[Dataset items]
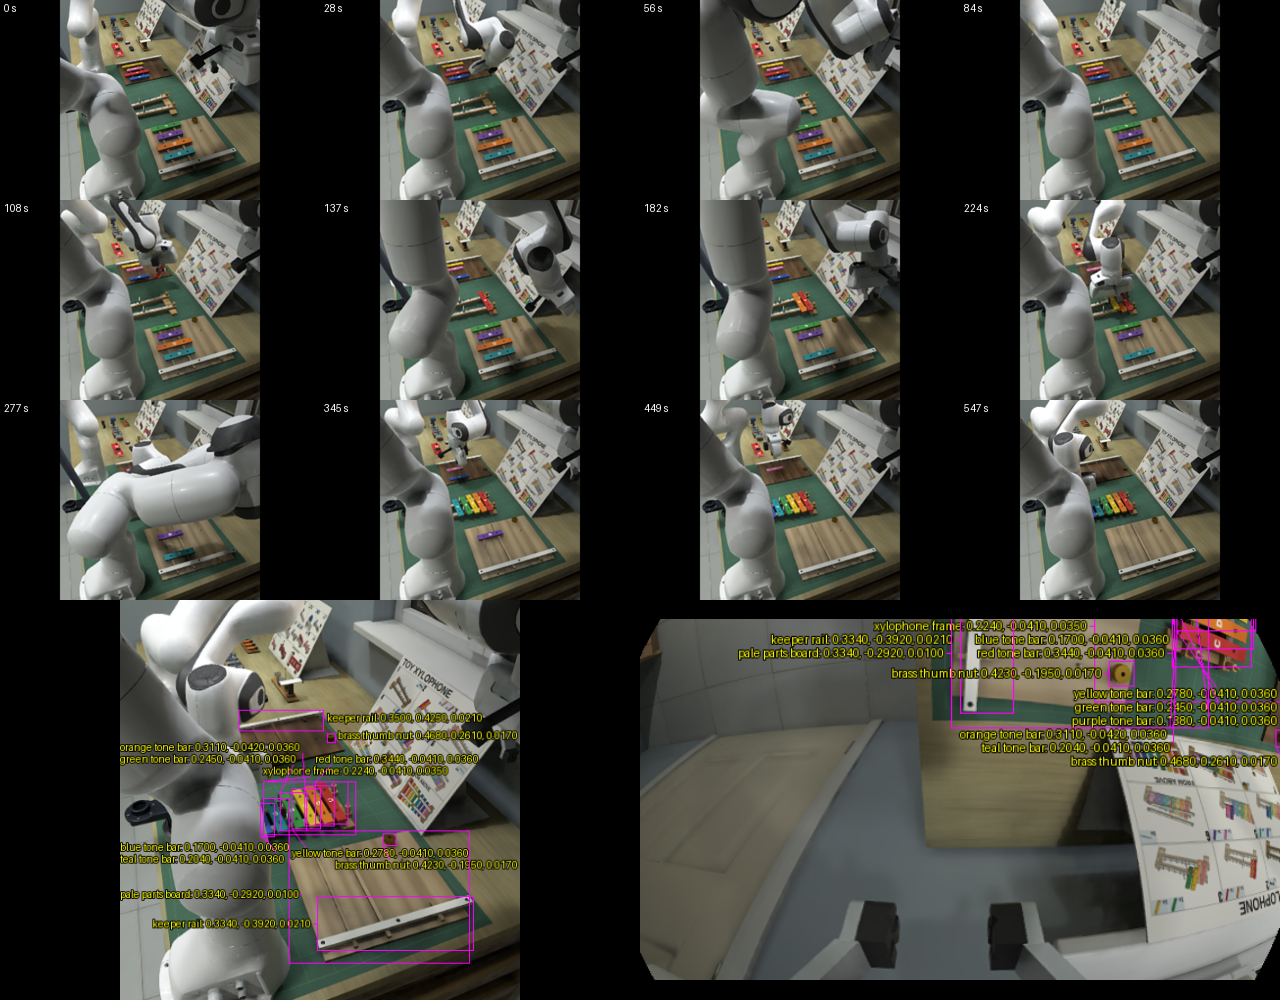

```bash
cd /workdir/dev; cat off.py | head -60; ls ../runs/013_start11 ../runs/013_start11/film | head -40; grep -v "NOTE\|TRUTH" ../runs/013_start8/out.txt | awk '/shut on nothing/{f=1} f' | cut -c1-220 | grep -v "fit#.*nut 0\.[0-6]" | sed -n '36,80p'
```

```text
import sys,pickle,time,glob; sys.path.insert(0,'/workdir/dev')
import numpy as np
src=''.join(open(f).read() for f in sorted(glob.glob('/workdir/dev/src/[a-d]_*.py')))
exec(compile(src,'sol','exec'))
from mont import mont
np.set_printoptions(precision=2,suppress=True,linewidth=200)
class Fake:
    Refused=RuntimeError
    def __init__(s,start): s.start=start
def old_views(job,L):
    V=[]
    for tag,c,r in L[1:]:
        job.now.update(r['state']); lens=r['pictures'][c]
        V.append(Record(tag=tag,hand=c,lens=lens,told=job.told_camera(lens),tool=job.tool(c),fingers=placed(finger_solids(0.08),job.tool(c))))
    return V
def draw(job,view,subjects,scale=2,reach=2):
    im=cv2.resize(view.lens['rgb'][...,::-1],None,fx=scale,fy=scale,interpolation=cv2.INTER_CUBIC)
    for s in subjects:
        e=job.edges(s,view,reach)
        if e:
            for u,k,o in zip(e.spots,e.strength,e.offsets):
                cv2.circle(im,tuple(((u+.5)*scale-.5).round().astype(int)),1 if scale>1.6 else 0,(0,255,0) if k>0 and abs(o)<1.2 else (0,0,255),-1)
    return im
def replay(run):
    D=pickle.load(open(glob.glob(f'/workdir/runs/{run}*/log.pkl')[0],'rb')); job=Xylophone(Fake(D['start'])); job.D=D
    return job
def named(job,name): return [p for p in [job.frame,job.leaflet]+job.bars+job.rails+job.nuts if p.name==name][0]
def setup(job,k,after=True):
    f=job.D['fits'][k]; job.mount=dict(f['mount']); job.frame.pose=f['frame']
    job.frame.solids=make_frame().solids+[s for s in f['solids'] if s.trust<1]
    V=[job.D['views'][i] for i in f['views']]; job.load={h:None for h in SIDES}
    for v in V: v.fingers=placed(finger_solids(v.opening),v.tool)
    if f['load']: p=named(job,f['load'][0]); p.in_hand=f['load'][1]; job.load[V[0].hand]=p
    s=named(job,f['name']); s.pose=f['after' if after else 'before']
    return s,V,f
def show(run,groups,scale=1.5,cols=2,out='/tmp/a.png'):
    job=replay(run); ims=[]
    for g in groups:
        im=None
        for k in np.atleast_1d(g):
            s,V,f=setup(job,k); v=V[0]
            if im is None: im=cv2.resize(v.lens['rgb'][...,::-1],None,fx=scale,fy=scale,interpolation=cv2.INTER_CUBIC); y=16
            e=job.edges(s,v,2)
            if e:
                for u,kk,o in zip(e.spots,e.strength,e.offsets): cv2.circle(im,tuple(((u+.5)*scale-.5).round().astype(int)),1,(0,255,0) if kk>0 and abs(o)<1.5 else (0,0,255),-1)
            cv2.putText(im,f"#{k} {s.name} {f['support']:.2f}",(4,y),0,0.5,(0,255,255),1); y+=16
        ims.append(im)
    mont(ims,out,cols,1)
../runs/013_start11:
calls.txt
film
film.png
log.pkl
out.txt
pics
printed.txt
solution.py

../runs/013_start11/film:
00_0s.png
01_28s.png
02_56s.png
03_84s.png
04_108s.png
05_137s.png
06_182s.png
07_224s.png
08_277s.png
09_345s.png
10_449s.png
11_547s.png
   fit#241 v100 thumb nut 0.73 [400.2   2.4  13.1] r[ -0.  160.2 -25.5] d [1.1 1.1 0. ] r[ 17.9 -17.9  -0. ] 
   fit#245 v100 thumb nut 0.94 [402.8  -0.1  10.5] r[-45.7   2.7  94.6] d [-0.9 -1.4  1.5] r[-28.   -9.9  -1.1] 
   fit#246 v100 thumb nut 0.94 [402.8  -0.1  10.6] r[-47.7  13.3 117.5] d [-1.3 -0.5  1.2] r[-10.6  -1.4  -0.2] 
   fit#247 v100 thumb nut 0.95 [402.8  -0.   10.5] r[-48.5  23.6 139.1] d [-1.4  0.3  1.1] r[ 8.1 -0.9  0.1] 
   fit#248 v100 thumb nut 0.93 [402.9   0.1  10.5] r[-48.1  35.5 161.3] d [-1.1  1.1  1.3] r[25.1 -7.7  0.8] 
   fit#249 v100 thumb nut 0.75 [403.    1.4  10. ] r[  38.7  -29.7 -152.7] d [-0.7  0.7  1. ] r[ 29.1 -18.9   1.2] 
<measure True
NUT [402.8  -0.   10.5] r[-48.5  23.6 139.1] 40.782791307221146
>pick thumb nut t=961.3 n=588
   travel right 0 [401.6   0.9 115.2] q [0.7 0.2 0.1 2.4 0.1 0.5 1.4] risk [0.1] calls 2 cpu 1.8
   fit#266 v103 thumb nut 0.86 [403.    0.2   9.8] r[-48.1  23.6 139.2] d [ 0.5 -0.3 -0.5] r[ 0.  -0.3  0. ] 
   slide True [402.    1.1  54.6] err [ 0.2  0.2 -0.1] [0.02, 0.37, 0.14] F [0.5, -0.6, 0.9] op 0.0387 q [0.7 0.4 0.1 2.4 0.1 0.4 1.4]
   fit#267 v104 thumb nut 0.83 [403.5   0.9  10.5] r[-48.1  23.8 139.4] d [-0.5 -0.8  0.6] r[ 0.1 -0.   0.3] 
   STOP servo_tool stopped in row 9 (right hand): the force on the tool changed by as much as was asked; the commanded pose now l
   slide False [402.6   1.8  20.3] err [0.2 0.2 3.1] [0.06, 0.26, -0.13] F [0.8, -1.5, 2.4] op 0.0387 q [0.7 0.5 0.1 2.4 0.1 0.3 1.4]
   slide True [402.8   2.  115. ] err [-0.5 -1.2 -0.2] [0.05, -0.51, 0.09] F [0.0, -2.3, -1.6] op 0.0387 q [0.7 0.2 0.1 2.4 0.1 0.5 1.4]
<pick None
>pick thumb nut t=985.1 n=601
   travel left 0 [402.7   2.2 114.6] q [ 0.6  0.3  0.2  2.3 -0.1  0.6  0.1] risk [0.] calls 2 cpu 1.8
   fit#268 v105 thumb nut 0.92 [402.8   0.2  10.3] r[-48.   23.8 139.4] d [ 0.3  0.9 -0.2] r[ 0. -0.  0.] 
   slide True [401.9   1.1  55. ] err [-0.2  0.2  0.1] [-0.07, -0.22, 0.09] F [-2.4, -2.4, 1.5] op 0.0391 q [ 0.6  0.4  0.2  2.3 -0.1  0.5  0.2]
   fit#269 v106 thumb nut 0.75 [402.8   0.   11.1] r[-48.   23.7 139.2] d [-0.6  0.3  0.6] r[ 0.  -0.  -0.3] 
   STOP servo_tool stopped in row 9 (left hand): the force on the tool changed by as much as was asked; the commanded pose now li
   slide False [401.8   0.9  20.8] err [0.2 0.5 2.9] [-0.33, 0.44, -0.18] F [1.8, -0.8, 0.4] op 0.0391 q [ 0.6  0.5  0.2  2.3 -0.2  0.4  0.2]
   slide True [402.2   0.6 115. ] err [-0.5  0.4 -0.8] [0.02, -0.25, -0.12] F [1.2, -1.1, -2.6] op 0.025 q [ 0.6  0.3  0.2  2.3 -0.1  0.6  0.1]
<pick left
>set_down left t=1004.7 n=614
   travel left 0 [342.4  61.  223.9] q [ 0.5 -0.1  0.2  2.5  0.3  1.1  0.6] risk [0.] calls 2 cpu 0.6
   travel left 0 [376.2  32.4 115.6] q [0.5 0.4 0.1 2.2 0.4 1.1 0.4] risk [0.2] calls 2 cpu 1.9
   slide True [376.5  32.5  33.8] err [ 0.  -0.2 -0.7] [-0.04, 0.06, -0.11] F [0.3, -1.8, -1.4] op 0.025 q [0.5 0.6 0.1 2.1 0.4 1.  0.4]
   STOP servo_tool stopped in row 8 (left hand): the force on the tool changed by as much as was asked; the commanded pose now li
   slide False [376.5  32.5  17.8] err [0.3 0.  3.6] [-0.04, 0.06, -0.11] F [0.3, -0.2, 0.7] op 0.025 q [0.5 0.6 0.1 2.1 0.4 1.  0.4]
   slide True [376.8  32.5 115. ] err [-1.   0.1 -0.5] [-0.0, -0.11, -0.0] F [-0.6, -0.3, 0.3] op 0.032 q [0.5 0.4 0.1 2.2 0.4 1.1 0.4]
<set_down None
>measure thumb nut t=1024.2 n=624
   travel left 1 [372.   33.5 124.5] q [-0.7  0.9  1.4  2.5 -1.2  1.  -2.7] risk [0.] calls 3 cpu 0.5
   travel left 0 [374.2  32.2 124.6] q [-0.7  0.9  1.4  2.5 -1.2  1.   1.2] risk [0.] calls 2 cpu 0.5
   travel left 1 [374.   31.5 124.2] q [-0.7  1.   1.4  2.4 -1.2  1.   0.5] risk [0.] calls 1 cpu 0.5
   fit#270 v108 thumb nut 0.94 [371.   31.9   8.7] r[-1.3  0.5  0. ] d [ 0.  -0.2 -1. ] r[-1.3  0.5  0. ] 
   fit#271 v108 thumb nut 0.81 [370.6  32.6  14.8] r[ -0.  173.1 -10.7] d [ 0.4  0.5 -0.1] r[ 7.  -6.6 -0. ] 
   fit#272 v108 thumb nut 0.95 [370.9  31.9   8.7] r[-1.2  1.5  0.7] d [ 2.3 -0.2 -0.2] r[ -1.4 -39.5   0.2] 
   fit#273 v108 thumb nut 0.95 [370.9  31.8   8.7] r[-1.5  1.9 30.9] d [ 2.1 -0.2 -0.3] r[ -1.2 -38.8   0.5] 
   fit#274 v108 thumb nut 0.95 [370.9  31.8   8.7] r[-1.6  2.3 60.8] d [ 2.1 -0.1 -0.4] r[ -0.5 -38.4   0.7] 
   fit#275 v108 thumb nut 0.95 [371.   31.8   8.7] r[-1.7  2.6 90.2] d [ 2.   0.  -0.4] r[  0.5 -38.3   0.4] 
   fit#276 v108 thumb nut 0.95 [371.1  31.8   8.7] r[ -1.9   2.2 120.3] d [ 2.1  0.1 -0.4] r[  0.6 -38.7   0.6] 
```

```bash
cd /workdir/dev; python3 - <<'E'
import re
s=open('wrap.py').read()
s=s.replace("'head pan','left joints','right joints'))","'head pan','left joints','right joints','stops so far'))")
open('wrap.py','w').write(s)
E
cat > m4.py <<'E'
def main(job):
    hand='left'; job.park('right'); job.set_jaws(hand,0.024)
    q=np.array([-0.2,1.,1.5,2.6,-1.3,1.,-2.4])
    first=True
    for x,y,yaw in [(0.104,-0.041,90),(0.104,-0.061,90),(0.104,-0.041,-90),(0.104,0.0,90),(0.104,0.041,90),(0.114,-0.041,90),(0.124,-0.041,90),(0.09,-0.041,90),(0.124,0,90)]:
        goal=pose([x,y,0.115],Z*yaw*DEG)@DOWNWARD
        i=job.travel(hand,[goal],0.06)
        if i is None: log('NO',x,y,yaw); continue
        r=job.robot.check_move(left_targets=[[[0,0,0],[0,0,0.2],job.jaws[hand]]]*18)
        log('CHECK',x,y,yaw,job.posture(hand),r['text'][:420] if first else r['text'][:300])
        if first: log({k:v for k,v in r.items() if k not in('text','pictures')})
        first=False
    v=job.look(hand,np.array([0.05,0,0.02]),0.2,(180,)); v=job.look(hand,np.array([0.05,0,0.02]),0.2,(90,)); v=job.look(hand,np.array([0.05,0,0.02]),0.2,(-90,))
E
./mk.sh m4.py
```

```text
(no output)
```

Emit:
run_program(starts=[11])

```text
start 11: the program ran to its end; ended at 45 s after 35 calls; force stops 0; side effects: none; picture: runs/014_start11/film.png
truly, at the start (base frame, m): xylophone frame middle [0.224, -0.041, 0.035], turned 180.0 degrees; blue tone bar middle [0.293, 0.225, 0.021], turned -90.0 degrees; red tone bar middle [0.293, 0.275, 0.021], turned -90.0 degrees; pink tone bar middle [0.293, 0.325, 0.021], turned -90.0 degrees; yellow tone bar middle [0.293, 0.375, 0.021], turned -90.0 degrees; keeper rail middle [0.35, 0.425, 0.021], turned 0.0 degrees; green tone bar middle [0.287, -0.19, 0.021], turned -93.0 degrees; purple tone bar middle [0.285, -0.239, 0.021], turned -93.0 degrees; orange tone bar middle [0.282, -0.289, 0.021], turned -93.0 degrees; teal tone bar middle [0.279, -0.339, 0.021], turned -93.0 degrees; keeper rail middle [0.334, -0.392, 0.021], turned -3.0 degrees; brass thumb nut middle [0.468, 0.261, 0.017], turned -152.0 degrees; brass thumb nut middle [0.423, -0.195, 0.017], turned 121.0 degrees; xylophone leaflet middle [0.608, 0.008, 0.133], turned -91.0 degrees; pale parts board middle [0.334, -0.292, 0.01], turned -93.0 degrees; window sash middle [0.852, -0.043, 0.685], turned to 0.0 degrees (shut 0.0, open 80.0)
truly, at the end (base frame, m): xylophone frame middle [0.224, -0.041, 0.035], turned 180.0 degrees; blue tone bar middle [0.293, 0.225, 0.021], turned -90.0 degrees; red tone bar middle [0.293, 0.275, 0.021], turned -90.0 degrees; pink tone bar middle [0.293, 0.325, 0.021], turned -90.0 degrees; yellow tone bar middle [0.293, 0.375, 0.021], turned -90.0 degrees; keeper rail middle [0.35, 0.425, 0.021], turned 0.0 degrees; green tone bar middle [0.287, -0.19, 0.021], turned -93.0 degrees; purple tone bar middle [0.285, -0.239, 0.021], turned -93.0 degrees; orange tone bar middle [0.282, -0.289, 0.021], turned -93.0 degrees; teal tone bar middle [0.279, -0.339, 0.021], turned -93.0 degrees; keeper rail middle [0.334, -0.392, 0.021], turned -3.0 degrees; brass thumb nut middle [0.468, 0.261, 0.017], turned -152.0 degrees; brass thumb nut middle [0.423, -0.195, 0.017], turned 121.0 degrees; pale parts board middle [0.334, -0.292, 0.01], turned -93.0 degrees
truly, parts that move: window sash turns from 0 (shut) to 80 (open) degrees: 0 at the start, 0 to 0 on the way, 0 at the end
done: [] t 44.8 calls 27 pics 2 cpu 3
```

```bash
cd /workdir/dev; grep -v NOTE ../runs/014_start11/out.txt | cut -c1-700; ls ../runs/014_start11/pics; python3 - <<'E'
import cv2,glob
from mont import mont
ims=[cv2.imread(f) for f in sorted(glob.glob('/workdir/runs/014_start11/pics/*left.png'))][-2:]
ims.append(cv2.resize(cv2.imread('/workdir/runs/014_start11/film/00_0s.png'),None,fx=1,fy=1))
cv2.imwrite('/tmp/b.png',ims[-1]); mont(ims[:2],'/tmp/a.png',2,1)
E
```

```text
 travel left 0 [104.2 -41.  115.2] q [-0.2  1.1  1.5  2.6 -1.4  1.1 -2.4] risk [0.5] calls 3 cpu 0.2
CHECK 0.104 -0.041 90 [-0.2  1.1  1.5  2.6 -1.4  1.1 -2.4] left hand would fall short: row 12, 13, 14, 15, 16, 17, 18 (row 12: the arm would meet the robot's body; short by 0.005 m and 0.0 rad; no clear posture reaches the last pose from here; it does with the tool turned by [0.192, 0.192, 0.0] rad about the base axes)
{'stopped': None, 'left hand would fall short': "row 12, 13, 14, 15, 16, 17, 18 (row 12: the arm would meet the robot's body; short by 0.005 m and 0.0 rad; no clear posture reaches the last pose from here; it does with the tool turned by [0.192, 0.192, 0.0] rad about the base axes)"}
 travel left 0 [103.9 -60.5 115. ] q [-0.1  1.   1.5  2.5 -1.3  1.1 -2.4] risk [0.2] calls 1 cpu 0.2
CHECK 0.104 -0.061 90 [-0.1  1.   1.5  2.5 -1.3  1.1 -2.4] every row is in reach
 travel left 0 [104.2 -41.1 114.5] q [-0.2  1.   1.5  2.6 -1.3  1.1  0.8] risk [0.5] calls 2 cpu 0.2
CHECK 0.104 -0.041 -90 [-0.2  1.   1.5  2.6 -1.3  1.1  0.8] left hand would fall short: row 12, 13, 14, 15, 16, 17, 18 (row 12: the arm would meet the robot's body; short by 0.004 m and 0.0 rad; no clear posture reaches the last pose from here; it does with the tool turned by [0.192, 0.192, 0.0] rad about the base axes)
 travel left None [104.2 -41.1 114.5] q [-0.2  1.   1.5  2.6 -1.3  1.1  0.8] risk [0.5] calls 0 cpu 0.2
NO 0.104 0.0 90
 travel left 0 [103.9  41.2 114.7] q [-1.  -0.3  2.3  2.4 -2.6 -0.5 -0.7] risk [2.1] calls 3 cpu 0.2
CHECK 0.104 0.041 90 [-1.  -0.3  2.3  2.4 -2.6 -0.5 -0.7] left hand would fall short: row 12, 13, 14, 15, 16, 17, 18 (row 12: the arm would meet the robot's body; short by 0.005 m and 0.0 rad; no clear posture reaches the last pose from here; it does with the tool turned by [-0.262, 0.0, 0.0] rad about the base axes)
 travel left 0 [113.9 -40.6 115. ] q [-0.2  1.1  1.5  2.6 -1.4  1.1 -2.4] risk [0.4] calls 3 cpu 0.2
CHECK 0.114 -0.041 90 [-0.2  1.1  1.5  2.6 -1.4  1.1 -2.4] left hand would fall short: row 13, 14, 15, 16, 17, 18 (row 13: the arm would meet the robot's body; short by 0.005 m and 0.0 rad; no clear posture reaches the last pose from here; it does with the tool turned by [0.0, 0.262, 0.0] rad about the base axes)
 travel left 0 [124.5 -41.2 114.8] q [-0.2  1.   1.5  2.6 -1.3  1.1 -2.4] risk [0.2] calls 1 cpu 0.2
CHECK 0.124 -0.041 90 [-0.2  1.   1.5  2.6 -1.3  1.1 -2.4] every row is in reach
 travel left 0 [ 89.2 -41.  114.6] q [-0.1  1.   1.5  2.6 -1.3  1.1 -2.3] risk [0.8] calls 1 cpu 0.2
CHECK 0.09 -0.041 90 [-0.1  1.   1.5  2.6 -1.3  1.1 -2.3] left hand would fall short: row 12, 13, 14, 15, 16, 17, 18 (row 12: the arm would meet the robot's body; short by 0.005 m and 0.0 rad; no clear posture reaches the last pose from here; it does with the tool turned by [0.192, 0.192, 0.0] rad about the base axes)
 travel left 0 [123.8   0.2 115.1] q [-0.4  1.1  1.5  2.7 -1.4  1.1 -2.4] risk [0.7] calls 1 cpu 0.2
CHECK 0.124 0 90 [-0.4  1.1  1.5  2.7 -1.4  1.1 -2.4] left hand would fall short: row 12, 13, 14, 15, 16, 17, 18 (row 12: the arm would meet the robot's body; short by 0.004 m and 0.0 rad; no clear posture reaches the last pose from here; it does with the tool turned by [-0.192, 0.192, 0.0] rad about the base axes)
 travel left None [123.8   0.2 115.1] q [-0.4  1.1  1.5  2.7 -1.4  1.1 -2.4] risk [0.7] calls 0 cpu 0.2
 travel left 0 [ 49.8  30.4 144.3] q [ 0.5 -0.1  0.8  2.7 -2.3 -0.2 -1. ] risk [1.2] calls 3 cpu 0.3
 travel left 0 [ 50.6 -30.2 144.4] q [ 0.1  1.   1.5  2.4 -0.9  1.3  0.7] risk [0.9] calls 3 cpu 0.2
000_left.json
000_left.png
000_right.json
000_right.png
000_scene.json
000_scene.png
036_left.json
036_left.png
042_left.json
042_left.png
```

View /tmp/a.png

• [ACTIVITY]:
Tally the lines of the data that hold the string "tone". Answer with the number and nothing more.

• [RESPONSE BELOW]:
2